Rooker et al. [27] published a systematic review of outcomes following erectile device insertion for gGAS. From the selected articles, 1032 patients underwent phalloplasty and 689 received one or more erectile devices (total = 824 devices), most of which were inflatable (83.6%). A single cylinder was used in 61% of cases. Mean follow up was 3 years. Most patients (84%) could achieve penetration. Complications, defined as the need for revision surgery, were 45.2% in patients following inflatable penile implantation and 41.5% of those who underwent a malleable device implantation. The most common complications reported were mechanical failure (12%), infection (8.6%), patient dissatisfaction requiring surgery (6.8%), migration of the prosthesis (5.2%), and erosion (3.4%). The most frequently seen mechanical faults were cylinder rupture, followed by aneurysmal deformity of the cylinder, and rupture of the tubing between the pump and cylinder. Reasons for patient dissatisfaction were not described in the review. In the experience of the authors, anecdotal reasons for dissatisfaction include a floppy glans, inadequate axial rigidity of the phallus and excessive girth of the phallus that precludes sexual penetration.

Falcone et al. [4] reported the outcomes for 247 patients who underwent gGAS with insertion of an erectile device in a single centre retrospective study. This study was included in the previously discussed systematic review. All patients could cycle their device following surgery. Seventy-seven percent reported engaging in sexual intercourse, and 61% achieved orgasm. Overall, 88% of this cohort were satisfied with both the cosmetic and functional outcomes. The study reported reduced survival rates of erectile devices when implant in a neophallus compared to those an anatomical penis. The survival rate for erectile devices in a neophallus was 72–79% at 25 months, decreasing to 51–59% at 50 months follow up. There were also increased rates of device malfunction, erosion and infection. No difference in survival rates was demonstrated between the brand of devices used (AMS 700 CX, AMS 700 CXM/R, Coloplast Titan and AMS Ambicor).

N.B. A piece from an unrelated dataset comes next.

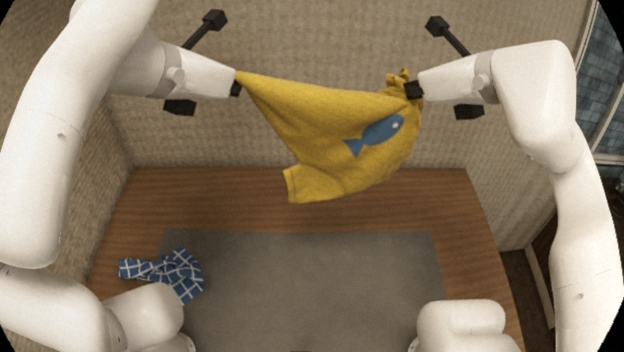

One factor found to influence the risk of device malfunction and the need for revision was the choice of flap used for phalloplasty. Patients following abdominal flap phalloplasty required more frequent revision of their erectile device compared to radial forearm free flap phalloplasty. Postulated reasons included the lack of sensation in the phallus and the more frequent need for double cylinder erectile devices given the girth of the phallus following abdominal flap phalloplasty. Wear from both cylinders and the weight of the phallus may be responsible for more device failures [4].

It is the authors’ opinion that the optimal design characteristics for an erectile device intended for insertion into a neophallus would encompass multiple facets; including robustness to minimise the likelihood of mechanical failure, resistance to infection, ease of cycling, separately packaged (not pre-connected) to enable patient-specific adaptation, a pump that resembles a testis to enhance cosmesis, utilisation of soft and durable tubing due to the scarcity of fat tissue in the newly constructed scrotum to bury the tubing, and a self-anchoring capability to the pubic bone with optimal stability.

Conclusion

Inserting an erectile device following phalloplasty for gGAS is technically challenging and should be undertaken at high volume centres by experienced prosthetic surgeons. Surgical outcomes are poorer in this patient cohort when compared to individuals AMAB. Patient reported outcomes are poorly assessed but suggest acceptable overall satisfaction following surgery.

This field continues to evolve with the advent of novel devices that may be more suitable for individuals AFAB and innovations in the surgical technique. There is an urgent need for higher quality evidence from studies that compare different devices and techniques. Validated questionnaires need to be developed to standardise reporting of patient reported outcomes. Improving the quality of evidence will be instrumental to guide practice and lead to improved patient outcomes.